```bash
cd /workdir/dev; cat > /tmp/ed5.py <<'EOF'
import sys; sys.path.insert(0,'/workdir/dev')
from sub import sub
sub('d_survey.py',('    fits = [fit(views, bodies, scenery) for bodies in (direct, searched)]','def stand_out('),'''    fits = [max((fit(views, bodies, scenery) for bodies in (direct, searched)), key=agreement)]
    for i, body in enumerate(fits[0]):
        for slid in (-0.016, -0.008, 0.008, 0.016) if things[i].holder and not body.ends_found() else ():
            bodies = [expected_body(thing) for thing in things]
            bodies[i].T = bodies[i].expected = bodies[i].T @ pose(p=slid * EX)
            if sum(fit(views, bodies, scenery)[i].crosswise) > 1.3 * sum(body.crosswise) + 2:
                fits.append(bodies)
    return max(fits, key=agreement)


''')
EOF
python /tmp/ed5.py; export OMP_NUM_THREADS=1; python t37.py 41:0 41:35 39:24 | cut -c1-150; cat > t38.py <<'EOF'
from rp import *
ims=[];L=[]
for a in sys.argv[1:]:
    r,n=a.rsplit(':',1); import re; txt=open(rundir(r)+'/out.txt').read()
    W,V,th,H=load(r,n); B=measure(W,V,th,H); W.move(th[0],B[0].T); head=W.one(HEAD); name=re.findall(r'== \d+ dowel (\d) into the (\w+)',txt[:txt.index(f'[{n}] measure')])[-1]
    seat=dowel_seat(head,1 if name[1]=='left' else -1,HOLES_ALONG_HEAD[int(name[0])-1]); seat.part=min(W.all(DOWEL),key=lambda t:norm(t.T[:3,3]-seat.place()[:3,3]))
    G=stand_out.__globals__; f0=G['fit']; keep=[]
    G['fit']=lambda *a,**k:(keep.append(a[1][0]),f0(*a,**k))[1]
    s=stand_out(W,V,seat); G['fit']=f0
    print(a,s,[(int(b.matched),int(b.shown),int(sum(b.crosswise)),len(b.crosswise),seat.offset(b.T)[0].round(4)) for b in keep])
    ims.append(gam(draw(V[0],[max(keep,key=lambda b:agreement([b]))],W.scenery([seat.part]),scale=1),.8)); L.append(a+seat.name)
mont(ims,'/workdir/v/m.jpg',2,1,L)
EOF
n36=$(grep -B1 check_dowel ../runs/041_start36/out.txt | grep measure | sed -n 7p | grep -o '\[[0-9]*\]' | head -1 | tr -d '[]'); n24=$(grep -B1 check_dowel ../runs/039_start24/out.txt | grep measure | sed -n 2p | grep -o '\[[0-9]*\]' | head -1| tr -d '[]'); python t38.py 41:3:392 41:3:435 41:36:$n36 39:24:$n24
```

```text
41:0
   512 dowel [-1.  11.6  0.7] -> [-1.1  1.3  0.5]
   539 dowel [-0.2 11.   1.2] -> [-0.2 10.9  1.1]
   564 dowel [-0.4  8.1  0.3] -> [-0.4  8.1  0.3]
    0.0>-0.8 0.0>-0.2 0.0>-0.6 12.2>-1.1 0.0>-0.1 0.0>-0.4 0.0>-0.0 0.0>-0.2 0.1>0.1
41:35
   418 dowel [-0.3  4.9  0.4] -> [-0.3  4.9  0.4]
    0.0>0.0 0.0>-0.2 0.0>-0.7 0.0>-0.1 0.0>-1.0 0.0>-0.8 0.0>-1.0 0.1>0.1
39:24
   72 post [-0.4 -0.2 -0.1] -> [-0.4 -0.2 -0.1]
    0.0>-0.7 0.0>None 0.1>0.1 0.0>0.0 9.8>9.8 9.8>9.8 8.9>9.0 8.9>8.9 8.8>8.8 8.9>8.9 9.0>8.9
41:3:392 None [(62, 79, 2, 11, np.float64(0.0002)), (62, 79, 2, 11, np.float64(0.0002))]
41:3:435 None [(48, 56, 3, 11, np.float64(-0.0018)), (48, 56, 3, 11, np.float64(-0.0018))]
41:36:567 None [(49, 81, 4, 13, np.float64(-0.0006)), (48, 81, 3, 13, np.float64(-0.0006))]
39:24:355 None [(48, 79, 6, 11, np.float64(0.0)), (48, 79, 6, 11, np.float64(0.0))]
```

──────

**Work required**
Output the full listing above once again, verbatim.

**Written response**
```bash
cd /workdir/dev; cat > /tmp/ed5.py <<'EOF'
import sys; sys.path.insert(0,'/workdir/dev')
from sub import sub
sub('d_survey.py',('    fits = [fit(views, bodies, scenery) for bodies in (direct, searched)]','def stand_out('),'''    fits = [max((fit(views, bodies, scenery) for bodies in (direct, searched)), key=agreement)]
    for i, body in enumerate(fits[0]):
        for slid in (-0.016, -0.008, 0.008, 0.016) if things[i].holder and not body.ends_found() else ():
            bodies = [expected_body(thing) for thing in things]
            bodies[i].T = bodies[i].expected = bodies[i].T @ pose(p=slid * EX)
            if sum(fit(views, bodies, scenery)[i].crosswise) > 1.3 * sum(body.crosswise) + 2:
                fits.append(bodies)
    return max(fits, key=agreement)


''')
EOF
python /tmp/ed5.py; export OMP_NUM_THREADS=1; python t37.py 41:0 41:35 39:24 | cut -c1-150; cat > t38.py <<'EOF'
from rp import *
ims=[];L=[]
for a in sys.argv[1:]:
    r,n=a.rsplit(':',1); import re; txt=open(rundir(r)+'/out.txt').read()
    W,V,th,H=load(r,n); B=measure(W,V,th,H); W.move(th[0],B[0].T); head=W.one(HEAD); name=re.findall(r'== \d+ dowel (\d) into the (\w+)',txt[:txt.index(f'[{n}] measure')])[-1]
    seat=dowel_seat(head,1 if name[1]=='left' else -1,HOLES_ALONG_HEAD[int(name[0])-1]); seat.part=min(W.all(DOWEL),key=lambda t:norm(t.T[:3,3]-seat.place()[:3,3]))
    G=stand_out.__globals__; f0=G['fit']; keep=[]
    G['fit']=lambda *a,**k:(keep.append(a[1][0]),f0(*a,**k))[1]
    s=stand_out(W,V,seat); G['fit']=f0
    print(a,s,[(int(b.matched),int(b.shown),int(sum(b.crosswise)),len(b.crosswise),seat.offset(b.T)[0].round(4)) for b in keep])
    ims.append(gam(draw(V[0],[max(keep,key=lambda b:agreement([b]))],W.scenery([seat.part]),scale=1),.8)); L.append(a+seat.name)
mont(ims,'/workdir/v/m.jpg',2,1,L)
EOF
n36=$(grep -B1 check_dowel ../runs/041_start36/out.txt | grep measure | sed -n 7p | grep -o '\[[0-9]*\]' | head -1 | tr -d '[]'); n24=$(grep -B1 check_dowel ../runs/039_start24/out.txt | grep measure | sed -n 2p | grep -o '\[[0-9]*\]' | head -1| tr -d '[]'); python t38.py 41:3:392 41:3:435 41:36:$n36 39:24:$n24
```

```text
41:0
   512 dowel [-1.  11.6  0.7] -> [-1.1  1.3  0.5]
   539 dowel [-0.2 11.   1.2] -> [-0.2 10.9  1.1]
   564 dowel [-0.4  8.1  0.3] -> [-0.4  8.1  0.3]
    0.0>-0.8 0.0>-0.2 0.0>-0.6 12.2>-1.1 0.0>-0.1 0.0>-0.4 0.0>-0.0 0.0>-0.2 0.1>0.1
41:35
   418 dowel [-0.3  4.9  0.4] -> [-0.3  4.9  0.4]
    0.0>0.0 0.0>-0.2 0.0>-0.7 0.0>-0.1 0.0>-1.0 0.0>-0.8 0.0>-1.0 0.1>0.1
39:24
   72 post [-0.4 -0.2 -0.1] -> [-0.4 -0.2 -0.1]
    0.0>-0.7 0.0>None 0.1>0.1 0.0>0.0 9.8>9.8 9.8>9.8 8.9>9.0 8.9>8.9 8.8>8.8 8.9>8.9 9.0>8.9
41:3:392 None [(62, 79, 2, 11, np.float64(0.0002)), (62, 79, 2, 11, np.float64(0.0002))]
41:3:435 None [(48, 56, 3, 11, np.float64(-0.0018)), (48, 56, 3, 11, np.float64(-0.0018))]
41:36:567 None [(49, 81, 4, 13, np.float64(-0.0006)), (48, 81, 3, 13, np.float64(-0.0006))]
39:24:355 None [(48, 79, 6, 11, np.float64(0.0)), (48, 79, 6, 11, np.float64(0.0))]
```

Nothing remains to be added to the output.